Sin embargo, a partir de 2006, tras la renovación de los componentes de la Sala Primera del Tribunal Supremo, la doctrina de la responsabilidad civil extracontractual cambió, limitando la responsabilidad, sobre todo, de compañías aseguradoras. Se ha impuesto la doctrina de la “imputación objetiva”. La STS 619/2006, de 7 de junio de 2006 estableció que “(…) Lo que no hay es causalidad jurídica o imputación objetiva para atribuir el resultado dañoso a la demandada (…), cuya falta pudiera haber coadyuvado al resultado lesivo.

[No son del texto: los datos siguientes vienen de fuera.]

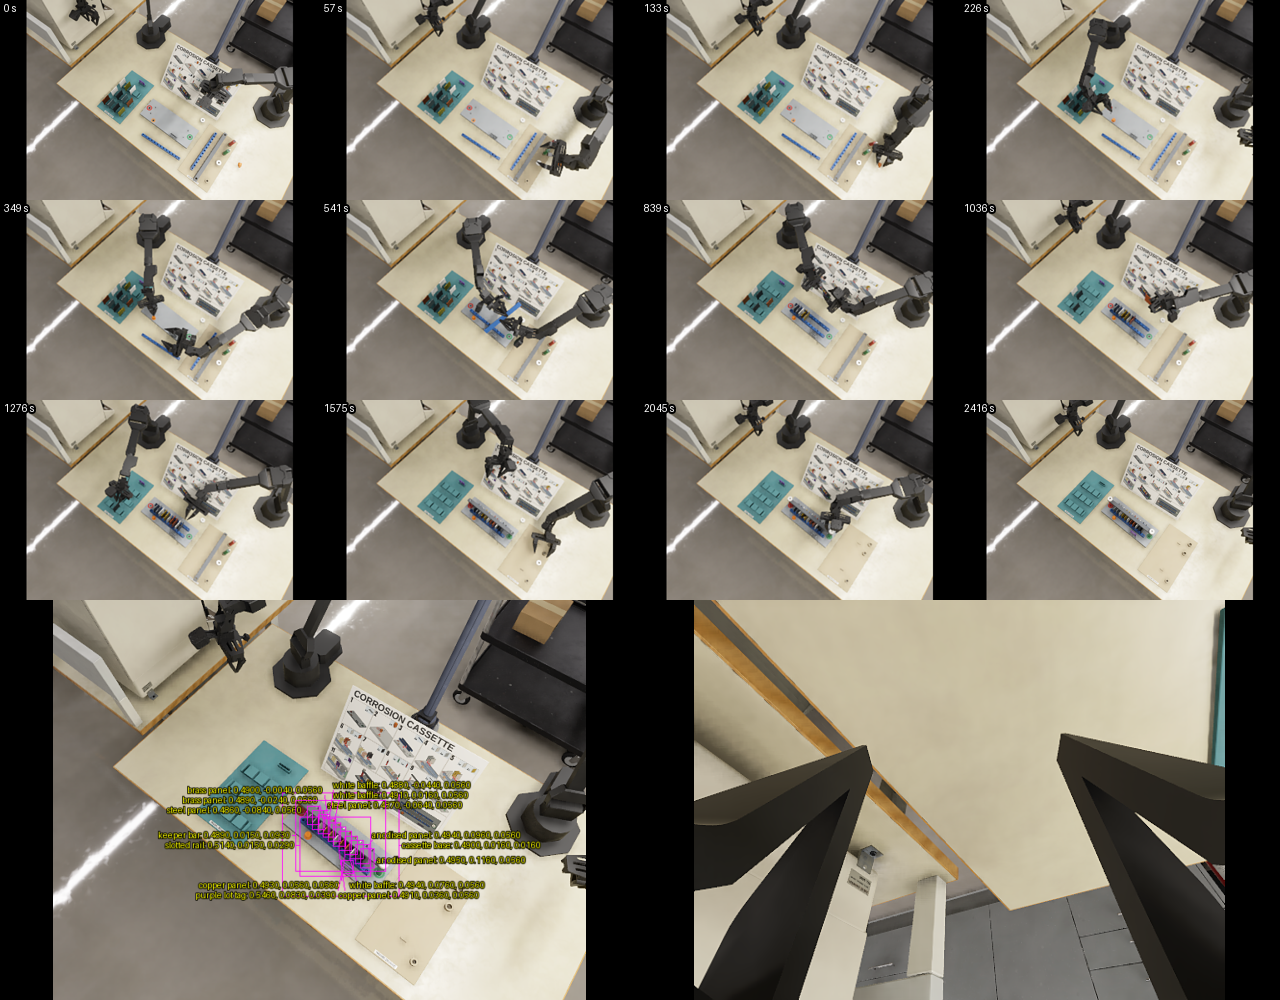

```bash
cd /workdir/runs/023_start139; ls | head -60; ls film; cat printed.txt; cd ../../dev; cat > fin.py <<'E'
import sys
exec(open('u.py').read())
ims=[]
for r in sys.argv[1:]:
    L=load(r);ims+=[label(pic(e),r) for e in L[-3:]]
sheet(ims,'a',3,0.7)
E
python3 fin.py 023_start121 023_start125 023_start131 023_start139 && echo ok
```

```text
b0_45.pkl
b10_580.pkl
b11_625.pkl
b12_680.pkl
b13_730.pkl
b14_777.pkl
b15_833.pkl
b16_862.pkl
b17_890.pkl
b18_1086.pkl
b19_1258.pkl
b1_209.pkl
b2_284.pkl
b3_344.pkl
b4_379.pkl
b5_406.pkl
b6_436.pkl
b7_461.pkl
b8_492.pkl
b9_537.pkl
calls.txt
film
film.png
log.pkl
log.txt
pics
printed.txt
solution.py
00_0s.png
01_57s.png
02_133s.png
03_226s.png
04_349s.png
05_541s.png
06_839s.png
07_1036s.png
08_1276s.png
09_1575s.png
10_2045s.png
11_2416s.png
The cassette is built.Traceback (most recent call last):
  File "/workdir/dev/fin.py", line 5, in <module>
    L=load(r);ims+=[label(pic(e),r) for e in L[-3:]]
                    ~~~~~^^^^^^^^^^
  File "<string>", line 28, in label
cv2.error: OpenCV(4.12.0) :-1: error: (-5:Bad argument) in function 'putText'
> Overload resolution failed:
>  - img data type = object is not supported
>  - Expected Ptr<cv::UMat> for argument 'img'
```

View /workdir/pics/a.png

Se trata de un presupuesto previo al de imputación subjetiva que implica un juicio de valoración mediante el cual debe determinarse si el resultado dañoso producido es objetivamente atribuible a la recurrente como consecuencia de su conducta o actividad en función de las obligaciones correspondientes a la misma, contractuales o extracontractuales, y de la previsibilidad del resultado dañoso con arreglo a las reglas de la experiencia, entre otros criterios de imputabilidad admitidos, como son los relacionados con el riesgo permitido, riesgos de la vida, competencia de la víctima, ámbito de protección de la norma, causalidad adecuada, provocación y prohibición de regreso (SSTS 21 Octubre 2005; 2 y 5 Enero y 9 de Marzo de 2006).”